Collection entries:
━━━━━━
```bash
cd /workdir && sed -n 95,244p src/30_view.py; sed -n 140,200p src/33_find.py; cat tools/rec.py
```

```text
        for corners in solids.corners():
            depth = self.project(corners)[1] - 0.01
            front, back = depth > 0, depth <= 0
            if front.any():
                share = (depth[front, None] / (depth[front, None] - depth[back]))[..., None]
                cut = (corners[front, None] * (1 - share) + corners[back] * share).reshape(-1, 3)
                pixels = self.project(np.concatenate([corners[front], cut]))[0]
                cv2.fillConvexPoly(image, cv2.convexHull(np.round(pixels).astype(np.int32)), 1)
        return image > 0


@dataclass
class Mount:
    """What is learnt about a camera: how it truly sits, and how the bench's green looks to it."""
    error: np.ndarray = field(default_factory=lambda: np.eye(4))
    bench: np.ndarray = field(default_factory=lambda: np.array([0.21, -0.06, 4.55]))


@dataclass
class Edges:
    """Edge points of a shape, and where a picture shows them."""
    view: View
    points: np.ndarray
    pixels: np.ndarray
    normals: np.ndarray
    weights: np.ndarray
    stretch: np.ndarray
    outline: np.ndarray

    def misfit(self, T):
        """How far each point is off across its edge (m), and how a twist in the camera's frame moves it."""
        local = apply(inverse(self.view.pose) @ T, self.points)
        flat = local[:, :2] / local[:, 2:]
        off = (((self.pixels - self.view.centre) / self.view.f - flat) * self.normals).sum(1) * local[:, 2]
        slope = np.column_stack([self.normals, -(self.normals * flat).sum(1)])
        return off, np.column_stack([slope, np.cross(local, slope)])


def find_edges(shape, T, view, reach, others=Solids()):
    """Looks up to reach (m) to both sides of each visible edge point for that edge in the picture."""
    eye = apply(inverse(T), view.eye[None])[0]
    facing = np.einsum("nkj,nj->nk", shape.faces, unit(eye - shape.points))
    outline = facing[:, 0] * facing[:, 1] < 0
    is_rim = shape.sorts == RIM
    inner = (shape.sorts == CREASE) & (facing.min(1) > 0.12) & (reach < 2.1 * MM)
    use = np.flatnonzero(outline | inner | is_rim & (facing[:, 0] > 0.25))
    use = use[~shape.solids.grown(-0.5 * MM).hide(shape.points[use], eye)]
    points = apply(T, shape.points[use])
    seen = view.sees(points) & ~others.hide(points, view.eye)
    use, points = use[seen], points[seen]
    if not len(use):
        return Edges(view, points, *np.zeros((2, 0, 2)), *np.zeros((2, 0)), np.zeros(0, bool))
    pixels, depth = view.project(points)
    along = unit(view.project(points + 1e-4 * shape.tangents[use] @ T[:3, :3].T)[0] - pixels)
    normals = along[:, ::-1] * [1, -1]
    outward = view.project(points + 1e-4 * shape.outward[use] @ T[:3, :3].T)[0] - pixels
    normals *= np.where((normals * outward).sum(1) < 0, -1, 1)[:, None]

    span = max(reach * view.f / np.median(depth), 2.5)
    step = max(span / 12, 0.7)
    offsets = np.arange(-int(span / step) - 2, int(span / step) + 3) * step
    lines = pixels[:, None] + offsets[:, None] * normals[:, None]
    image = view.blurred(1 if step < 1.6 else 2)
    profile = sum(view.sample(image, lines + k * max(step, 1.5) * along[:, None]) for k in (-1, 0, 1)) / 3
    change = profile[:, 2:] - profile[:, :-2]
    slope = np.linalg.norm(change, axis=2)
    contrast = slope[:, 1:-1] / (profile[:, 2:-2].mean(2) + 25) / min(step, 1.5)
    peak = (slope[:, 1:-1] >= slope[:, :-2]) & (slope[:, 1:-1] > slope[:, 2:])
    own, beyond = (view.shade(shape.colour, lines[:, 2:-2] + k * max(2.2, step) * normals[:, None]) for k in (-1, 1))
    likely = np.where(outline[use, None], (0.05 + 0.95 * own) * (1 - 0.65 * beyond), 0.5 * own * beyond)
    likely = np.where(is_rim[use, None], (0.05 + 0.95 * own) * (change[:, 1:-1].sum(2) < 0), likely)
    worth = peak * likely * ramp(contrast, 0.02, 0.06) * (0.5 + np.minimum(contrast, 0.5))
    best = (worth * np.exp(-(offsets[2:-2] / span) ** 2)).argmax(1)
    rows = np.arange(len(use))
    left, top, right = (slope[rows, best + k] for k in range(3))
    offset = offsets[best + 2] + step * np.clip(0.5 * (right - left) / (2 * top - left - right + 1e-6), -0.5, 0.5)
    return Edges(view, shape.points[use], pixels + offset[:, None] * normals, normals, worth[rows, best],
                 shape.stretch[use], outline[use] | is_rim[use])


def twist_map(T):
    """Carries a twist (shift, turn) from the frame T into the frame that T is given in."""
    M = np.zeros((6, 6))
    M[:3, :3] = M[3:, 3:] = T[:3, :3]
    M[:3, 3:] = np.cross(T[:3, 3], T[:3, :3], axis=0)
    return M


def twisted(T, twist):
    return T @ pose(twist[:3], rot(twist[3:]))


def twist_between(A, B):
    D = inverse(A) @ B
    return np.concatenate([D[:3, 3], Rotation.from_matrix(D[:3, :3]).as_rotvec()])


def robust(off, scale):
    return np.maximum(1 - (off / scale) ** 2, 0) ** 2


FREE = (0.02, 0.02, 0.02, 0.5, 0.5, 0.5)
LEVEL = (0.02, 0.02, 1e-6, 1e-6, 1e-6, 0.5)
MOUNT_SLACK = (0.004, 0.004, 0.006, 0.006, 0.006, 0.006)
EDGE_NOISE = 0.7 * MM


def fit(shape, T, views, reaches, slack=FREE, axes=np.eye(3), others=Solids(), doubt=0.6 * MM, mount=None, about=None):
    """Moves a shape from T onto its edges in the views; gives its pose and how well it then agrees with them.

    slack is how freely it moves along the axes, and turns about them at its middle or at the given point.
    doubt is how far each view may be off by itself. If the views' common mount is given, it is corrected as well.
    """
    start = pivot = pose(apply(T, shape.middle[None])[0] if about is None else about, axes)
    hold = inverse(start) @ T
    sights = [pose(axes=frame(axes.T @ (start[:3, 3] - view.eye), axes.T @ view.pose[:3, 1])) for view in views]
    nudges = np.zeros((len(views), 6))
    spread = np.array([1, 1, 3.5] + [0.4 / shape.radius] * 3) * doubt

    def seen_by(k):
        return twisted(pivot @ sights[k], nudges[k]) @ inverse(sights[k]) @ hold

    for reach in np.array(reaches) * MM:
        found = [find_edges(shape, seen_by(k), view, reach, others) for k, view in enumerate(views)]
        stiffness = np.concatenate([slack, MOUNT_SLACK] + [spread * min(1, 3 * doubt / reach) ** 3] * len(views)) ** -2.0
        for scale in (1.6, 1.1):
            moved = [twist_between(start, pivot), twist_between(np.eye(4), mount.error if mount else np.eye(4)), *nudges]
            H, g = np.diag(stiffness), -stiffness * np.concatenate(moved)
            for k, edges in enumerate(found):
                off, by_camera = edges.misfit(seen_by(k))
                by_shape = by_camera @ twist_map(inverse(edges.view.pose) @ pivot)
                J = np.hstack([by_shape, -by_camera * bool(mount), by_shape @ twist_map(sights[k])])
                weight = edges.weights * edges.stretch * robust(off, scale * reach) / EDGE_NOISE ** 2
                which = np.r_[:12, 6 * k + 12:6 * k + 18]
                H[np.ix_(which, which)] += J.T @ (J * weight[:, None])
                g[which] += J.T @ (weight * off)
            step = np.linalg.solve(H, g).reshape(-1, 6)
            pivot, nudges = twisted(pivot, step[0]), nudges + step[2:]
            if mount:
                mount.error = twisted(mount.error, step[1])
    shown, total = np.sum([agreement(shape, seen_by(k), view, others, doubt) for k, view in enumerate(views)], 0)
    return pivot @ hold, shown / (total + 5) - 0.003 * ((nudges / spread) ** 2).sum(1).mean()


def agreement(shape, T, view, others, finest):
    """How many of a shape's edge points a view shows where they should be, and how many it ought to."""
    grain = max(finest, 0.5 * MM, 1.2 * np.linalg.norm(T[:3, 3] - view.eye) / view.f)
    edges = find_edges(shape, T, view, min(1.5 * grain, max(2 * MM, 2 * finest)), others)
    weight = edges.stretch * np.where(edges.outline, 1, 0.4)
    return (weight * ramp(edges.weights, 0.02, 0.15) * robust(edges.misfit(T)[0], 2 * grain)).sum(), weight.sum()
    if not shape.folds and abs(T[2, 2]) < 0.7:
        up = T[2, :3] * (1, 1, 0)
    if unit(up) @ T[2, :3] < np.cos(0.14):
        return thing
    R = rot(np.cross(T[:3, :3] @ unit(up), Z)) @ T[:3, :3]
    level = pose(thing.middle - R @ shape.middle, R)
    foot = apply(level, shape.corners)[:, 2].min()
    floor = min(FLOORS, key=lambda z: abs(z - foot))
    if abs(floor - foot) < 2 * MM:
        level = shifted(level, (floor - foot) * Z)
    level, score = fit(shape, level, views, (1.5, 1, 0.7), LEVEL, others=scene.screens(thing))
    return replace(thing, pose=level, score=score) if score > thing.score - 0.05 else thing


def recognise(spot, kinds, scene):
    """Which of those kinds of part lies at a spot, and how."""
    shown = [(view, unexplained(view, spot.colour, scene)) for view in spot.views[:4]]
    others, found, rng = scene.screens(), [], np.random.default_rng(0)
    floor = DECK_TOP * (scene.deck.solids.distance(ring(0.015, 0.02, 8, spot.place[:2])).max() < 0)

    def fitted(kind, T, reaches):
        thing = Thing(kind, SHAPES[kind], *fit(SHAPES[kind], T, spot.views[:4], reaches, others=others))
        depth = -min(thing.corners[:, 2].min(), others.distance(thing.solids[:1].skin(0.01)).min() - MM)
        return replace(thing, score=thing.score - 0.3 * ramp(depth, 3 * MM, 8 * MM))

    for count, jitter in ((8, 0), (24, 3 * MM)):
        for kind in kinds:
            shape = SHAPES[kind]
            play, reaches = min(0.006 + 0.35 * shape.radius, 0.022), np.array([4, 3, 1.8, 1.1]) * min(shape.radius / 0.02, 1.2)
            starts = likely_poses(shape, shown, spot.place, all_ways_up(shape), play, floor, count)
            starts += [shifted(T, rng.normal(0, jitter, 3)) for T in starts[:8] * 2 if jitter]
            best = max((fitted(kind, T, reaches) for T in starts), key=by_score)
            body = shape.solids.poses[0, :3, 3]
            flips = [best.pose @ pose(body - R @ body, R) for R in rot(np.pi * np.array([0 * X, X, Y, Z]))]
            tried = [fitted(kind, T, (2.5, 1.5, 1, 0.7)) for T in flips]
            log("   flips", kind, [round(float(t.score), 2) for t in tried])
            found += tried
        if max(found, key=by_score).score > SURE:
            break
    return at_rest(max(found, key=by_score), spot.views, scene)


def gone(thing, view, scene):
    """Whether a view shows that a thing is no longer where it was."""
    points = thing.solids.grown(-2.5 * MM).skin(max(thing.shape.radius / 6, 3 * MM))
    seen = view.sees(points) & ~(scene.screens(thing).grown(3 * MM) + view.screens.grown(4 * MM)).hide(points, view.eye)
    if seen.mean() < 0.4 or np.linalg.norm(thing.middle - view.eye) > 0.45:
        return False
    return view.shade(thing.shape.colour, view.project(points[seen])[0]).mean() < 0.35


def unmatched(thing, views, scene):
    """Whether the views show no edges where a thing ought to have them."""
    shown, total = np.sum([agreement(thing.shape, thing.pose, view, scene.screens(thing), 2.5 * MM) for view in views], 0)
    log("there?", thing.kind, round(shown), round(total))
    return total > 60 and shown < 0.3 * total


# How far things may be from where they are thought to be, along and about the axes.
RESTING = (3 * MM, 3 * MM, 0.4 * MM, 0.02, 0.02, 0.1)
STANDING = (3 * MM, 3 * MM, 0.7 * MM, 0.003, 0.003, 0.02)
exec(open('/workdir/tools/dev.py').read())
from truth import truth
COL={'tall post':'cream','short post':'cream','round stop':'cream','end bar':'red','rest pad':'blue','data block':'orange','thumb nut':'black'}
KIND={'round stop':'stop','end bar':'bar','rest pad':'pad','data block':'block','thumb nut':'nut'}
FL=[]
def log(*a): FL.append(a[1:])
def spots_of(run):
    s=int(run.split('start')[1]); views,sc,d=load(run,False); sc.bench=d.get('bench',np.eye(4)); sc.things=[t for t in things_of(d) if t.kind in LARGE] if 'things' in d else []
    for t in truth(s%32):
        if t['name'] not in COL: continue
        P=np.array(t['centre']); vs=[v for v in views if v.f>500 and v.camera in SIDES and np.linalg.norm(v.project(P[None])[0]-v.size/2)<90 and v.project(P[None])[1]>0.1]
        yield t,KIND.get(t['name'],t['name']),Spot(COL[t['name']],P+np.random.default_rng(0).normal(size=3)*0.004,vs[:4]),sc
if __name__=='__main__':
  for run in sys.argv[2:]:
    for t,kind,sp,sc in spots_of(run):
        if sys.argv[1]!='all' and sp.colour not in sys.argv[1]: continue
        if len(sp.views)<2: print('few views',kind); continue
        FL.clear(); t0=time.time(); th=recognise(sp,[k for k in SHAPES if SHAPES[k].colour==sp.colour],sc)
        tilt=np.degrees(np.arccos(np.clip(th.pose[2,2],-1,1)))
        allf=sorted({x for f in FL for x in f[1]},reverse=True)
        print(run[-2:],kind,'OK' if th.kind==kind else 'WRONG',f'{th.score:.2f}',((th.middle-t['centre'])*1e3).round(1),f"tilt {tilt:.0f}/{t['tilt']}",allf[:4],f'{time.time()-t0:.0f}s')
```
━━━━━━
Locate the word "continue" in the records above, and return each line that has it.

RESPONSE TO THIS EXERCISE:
        if t['name'] not in COL: continue
        if sys.argv[1]!='all' and sp.colour not in sys.argv[1]: continue
        if len(sp.views)<2: print('few views',kind); continue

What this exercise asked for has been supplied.